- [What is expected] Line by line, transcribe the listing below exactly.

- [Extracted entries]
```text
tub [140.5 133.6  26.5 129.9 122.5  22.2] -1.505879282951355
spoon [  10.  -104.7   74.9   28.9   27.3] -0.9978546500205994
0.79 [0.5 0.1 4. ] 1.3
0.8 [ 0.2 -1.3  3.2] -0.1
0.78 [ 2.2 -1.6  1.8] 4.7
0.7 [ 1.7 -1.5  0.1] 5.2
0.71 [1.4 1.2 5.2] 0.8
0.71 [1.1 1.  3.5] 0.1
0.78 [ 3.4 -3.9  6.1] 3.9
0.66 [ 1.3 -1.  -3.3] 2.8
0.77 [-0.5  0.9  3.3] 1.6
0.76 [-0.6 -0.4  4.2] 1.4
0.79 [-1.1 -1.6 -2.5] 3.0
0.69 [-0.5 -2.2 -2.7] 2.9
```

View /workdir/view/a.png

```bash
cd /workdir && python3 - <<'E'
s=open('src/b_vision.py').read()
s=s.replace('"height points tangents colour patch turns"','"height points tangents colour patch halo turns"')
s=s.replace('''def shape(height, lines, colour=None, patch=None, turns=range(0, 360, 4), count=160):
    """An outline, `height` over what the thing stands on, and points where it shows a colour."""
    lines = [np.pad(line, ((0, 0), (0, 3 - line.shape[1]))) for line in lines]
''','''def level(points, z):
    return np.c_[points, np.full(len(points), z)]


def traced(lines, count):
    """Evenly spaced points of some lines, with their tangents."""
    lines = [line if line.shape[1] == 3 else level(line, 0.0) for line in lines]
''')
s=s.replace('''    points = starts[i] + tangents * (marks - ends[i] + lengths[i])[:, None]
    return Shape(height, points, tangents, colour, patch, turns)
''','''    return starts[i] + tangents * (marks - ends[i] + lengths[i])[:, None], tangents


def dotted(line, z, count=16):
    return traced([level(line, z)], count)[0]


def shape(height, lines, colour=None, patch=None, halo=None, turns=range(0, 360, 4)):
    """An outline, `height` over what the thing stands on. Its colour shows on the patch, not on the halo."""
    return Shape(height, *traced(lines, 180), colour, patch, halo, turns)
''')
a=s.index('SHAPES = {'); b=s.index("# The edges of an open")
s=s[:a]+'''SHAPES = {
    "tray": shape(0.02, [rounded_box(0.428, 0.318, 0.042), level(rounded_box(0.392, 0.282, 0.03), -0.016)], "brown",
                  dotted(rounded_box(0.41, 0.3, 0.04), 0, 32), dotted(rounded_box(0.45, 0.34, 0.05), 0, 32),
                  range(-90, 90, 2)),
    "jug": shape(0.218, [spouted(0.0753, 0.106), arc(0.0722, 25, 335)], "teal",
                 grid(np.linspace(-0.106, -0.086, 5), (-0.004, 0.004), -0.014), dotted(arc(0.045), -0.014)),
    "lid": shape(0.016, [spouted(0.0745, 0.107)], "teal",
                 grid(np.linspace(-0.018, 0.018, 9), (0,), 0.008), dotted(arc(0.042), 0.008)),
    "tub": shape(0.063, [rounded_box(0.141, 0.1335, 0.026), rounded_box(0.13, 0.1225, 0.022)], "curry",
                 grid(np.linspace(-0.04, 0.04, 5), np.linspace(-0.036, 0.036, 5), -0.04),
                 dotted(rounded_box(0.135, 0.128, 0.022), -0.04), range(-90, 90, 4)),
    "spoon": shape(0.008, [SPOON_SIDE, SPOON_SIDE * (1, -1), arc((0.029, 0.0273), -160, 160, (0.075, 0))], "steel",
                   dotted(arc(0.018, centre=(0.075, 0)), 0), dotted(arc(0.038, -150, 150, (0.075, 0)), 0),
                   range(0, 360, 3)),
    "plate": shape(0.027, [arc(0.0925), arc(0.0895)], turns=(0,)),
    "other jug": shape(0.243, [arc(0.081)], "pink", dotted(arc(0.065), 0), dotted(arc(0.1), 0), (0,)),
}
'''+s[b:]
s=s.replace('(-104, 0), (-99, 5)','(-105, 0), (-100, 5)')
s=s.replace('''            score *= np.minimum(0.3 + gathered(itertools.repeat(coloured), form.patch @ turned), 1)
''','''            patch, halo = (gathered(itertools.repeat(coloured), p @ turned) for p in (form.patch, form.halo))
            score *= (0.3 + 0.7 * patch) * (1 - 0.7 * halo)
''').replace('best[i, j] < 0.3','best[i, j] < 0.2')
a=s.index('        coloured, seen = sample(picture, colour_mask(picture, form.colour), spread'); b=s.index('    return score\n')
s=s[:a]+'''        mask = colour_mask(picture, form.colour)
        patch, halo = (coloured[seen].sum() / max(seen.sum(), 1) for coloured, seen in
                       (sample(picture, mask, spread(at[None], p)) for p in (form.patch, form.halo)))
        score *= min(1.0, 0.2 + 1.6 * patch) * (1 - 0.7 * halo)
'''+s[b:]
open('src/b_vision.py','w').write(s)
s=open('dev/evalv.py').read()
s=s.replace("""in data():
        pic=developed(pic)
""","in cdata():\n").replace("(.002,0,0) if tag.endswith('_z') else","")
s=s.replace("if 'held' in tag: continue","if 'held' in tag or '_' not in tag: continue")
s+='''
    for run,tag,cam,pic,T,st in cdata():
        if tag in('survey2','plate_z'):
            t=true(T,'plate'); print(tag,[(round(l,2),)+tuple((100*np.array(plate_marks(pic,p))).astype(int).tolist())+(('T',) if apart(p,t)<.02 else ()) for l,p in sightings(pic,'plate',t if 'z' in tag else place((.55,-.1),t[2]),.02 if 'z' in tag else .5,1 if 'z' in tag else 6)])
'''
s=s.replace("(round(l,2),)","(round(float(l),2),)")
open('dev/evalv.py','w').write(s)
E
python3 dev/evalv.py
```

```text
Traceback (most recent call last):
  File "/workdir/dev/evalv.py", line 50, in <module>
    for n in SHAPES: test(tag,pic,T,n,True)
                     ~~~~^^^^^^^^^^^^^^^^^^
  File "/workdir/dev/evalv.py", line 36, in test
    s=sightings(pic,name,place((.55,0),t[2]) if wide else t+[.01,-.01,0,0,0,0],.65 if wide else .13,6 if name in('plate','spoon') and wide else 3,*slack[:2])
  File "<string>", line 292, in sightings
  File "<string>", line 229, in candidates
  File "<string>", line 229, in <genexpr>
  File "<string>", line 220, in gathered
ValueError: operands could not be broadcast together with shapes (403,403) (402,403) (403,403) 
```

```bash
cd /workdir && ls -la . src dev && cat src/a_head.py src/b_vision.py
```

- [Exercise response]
```text
tub [140.5 133.6  26.5 129.9 122.5  22.2] -1.505879282951355
spoon [  10.  -104.7   74.9   28.9   27.3] -0.9978546500205994
0.79 [0.5 0.1 4. ] 1.3
0.8 [ 0.2 -1.3  3.2] -0.1
0.78 [ 2.2 -1.6  1.8] 4.7
0.7 [ 1.7 -1.5  0.1] 5.2
0.71 [1.4 1.2 5.2] 0.8
0.71 [1.1 1.  3.5] 0.1
0.78 [ 3.4 -3.9  6.1] 3.9
0.66 [ 1.3 -1.  -3.3] 2.8
0.77 [-0.5  0.9  3.3] 1.6
0.76 [-0.6 -0.4  4.2] 1.4
0.79 [-1.1 -1.6 -2.5] 3.0
0.69 [-0.5 -2.2 -2.7] 2.9
```

View /workdir/view/a.png

```bash
cd /workdir && python3 - <<'E'
s=open('src/b_vision.py').read()
s=s.replace('"height points tangents colour patch turns"','"height points tangents colour patch halo turns"')
s=s.replace('''def shape(height, lines, colour=None, patch=None, turns=range(0, 360, 4), count=160):
    """An outline, `height` over what the thing stands on, and points where it shows a colour."""
    lines = [np.pad(line, ((0, 0), (0, 3 - line.shape[1]))) for line in lines]
''','''def level(points, z):
    return np.c_[points, np.full(len(points), z)]


def traced(lines, count):
    """Evenly spaced points of some lines, with their tangents."""
    lines = [line if line.shape[1] == 3 else level(line, 0.0) for line in lines]
''')
s=s.replace('''    points = starts[i] + tangents * (marks - ends[i] + lengths[i])[:, None]
    return Shape(height, points, tangents, colour, patch, turns)
''','''    return starts[i] + tangents * (marks - ends[i] + lengths[i])[:, None], tangents


def dotted(line, z, count=16):
    return traced([level(line, z)], count)[0]


def shape(height, lines, colour=None, patch=None, halo=None, turns=range(0, 360, 4)):
    """An outline, `height` over what the thing stands on. Its colour shows on the patch, not on the halo."""
    return Shape(height, *traced(lines, 180), colour, patch, halo, turns)
''')
a=s.index('SHAPES = {'); b=s.index("# The edges of an open")
s=s[:a]+'''SHAPES = {
    "tray": shape(0.02, [rounded_box(0.428, 0.318, 0.042), level(rounded_box(0.392, 0.282, 0.03), -0.016)], "brown",
                  dotted(rounded_box(0.41, 0.3, 0.04), 0, 32), dotted(rounded_box(0.45, 0.34, 0.05), 0, 32),
                  range(-90, 90, 2)),
    "jug": shape(0.218, [spouted(0.0753, 0.106), arc(0.0722, 25, 335)], "teal",
                 grid(np.linspace(-0.106, -0.086, 5), (-0.004, 0.004), -0.014), dotted(arc(0.045), -0.014)),
    "lid": shape(0.016, [spouted(0.0745, 0.107)], "teal",
                 grid(np.linspace(-0.018, 0.018, 9), (0,), 0.008), dotted(arc(0.042), 0.008)),
    "tub": shape(0.063, [rounded_box(0.141, 0.1335, 0.026), rounded_box(0.13, 0.1225, 0.022)], "curry",
                 grid(np.linspace(-0.04, 0.04, 5), np.linspace(-0.036, 0.036, 5), -0.04),
                 dotted(rounded_box(0.135, 0.128, 0.022), -0.04), range(-90, 90, 4)),
    "spoon": shape(0.008, [SPOON_SIDE, SPOON_SIDE * (1, -1), arc((0.029, 0.0273), -160, 160, (0.075, 0))], "steel",
                   dotted(arc(0.018, centre=(0.075, 0)), 0), dotted(arc(0.038, -150, 150, (0.075, 0)), 0),
                   range(0, 360, 3)),
    "plate": shape(0.027, [arc(0.0925), arc(0.0895)], turns=(0,)),
    "other jug": shape(0.243, [arc(0.081)], "pink", dotted(arc(0.065), 0), dotted(arc(0.1), 0), (0,)),
}
'''+s[b:]
s=s.replace('(-104, 0), (-99, 5)','(-105, 0), (-100, 5)')
s=s.replace('''            score *= np.minimum(0.3 + gathered(itertools.repeat(coloured), form.patch @ turned), 1)
''','''            patch, halo = (gathered(itertools.repeat(coloured), p @ turned) for p in (form.patch, form.halo))
            score *= (0.3 + 0.7 * patch) * (1 - 0.7 * halo)
''').replace('best[i, j] < 0.3','best[i, j] < 0.2')
a=s.index('        coloured, seen = sample(picture, colour_mask(picture, form.colour), spread'); b=s.index('    return score\n')
s=s[:a]+'''        mask = colour_mask(picture, form.colour)
        patch, halo = (coloured[seen].sum() / max(seen.sum(), 1) for coloured, seen in
                       (sample(picture, mask, spread(at[None], p)) for p in (form.patch, form.halo)))
        score *= min(1.0, 0.2 + 1.6 * patch) * (1 - 0.7 * halo)
'''+s[b:]
open('src/b_vision.py','w').write(s)
s=open('dev/evalv.py').read()
s=s.replace("""in data():
        pic=developed(pic)
""","in cdata():\n").replace("(.002,0,0) if tag.endswith('_z') else","")
s=s.replace("if 'held' in tag: continue","if 'held' in tag or '_' not in tag: continue")
s+='''
    for run,tag,cam,pic,T,st in cdata():
        if tag in('survey2','plate_z'):
            t=true(T,'plate'); print(tag,[(round(l,2),)+tuple((100*np.array(plate_marks(pic,p))).astype(int).tolist())+(('T',) if apart(p,t)<.02 else ()) for l,p in sightings(pic,'plate',t if 'z' in tag else place((.55,-.1),t[2]),.02 if 'z' in tag else .5,1 if 'z' in tag else 6)])
'''
s=s.replace("(round(l,2),)","(round(float(l),2),)")
open('dev/evalv.py','w').write(s)
E
python3 dev/evalv.py
```

```text
Traceback (most recent call last):
  File "/workdir/dev/evalv.py", line 50, in <module>
    for n in SHAPES: test(tag,pic,T,n,True)
                     ~~~~^^^^^^^^^^^^^^^^^^
  File "/workdir/dev/evalv.py", line 36, in test
    s=sightings(pic,name,place((.55,0),t[2]) if wide else t+[.01,-.01,0,0,0,0],.65 if wide else .13,6 if name in('plate','spoon') and wide else 3,*slack[:2])
  File "<string>", line 292, in sightings
  File "<string>", line 229, in candidates
  File "<string>", line 229, in <genexpr>
  File "<string>", line 220, in gathered
ValueError: operands could not be broadcast together with shapes (403,403) (402,403) (403,403) 
```

```bash
cd /workdir && ls -la . src dev && cat src/a_head.py src/b_vision.py
```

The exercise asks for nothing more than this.